Support Worker
Community Support & Outreach work
JOBS INCLUDED: A wide range of job titles including:- Social Work Assistant
- Community Support Worker
- Mental Health Support Worker
- Mental Health Outreach Worker
- Community Outreach Worker
- Substance Misuse Worker
- Outreach Development Worker
- Social Services
Officer
- Home Care Support Worker
- Rehabilitation Worker
(Visual Impairment)
- Children & Families Outreach Worker
- Youth Worker
- Community Development Worker
Job Role
The role of these workers is to help people overcome difficulties, cope with many aspects of everyday living, develop socially and personally and live as independently as possible.
Enabling
Their work is predominantly support and enabling, rather than predominantly personal care, and involves providing advice and guidance as part of a range of support activities rather than a specialist service
Teams
They work in teams with other professionals, including managers, social workers, other outreach and community support workers, drug action groups, youth offending services, and with the police, education authority and schools, health authorities, housing departments etc.
Guidance
They provide support and guidance in various ways, including individual support and counselling via such activities as shopping with service users taking them to appointments, teaching Braille or how to use a long cane to get about, developing everyday skills such as how to make a cup of tea or prepare and cook a meal safely, or simply being with them in their home environment.
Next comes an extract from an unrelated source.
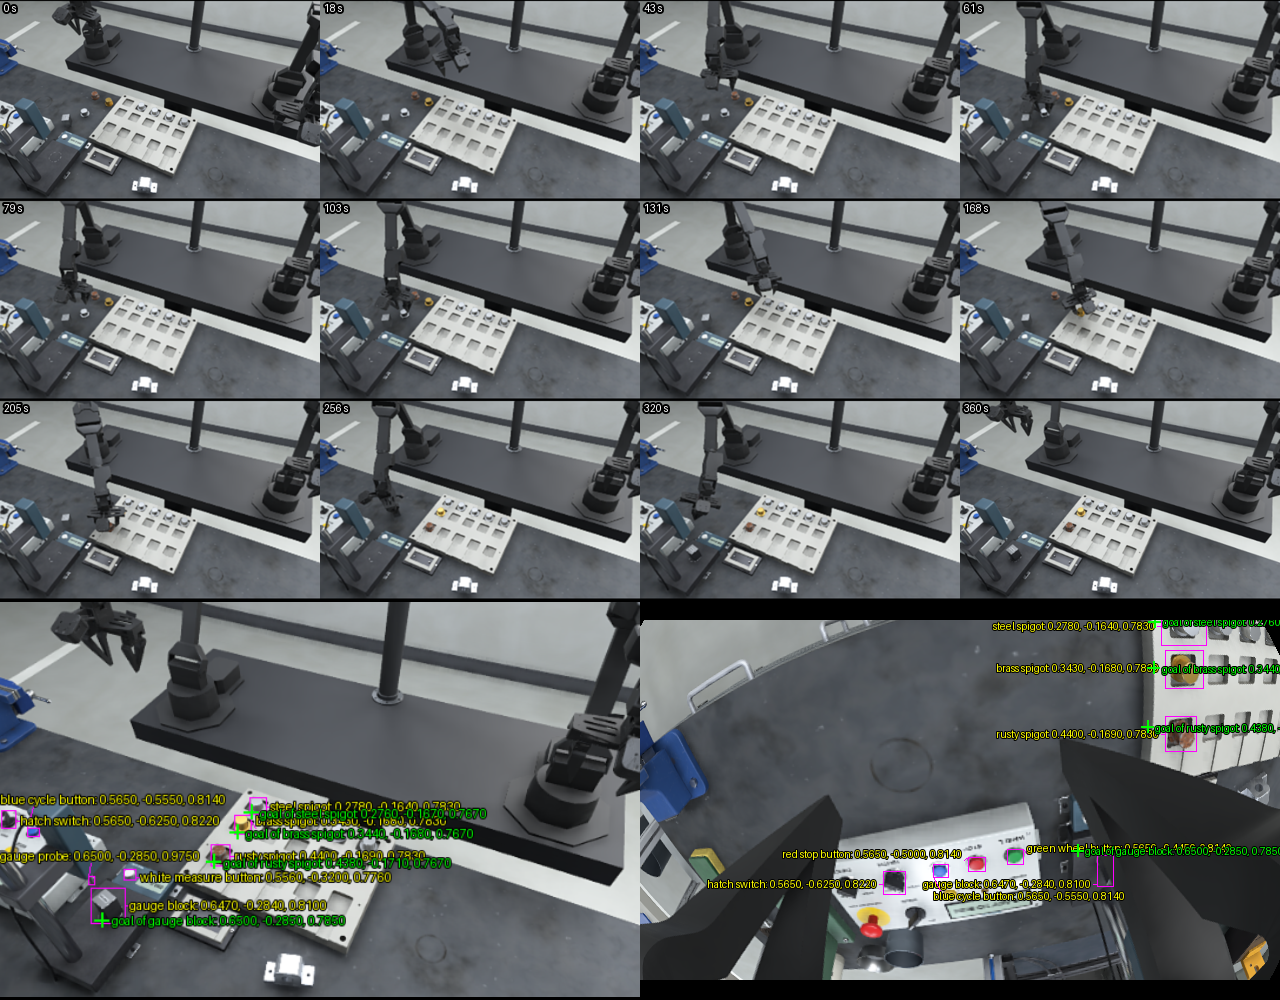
Other ways of providing support and guidance include organising activities such as sports, drama and educational activities; Group discussions; compiling and disseminating information.
These workers usually have a number of service users that they get to know very
well. Some work in residential homes with long or short-term
care residents, others provide support within the local community for service
users who are in supported housing or living independently.
They can specialise in:
Mental Health:
Supporting people with long-term mental health problems, helping them adapt to ordinary life within the community by developing coping skills rather than being institutionalised in a hospital or hostel. They may work within the service user's home, outside in the local area, on the wards of the local hospital, and in community or day centres.
Young people:
Working in youth clubs, drop-in centres, residential homes and elsewhere, helping young people at risk through drug and alcohol abuse, offending behaviour and the whole business of growing up.
Substance
misuse:
Providing a specialist service to children, young people and their families who present a range of agencies with substance misuse problems.
Families:
Visiting homes where parents are struggling to cope and where children are in danger from their own behaviour or that of others.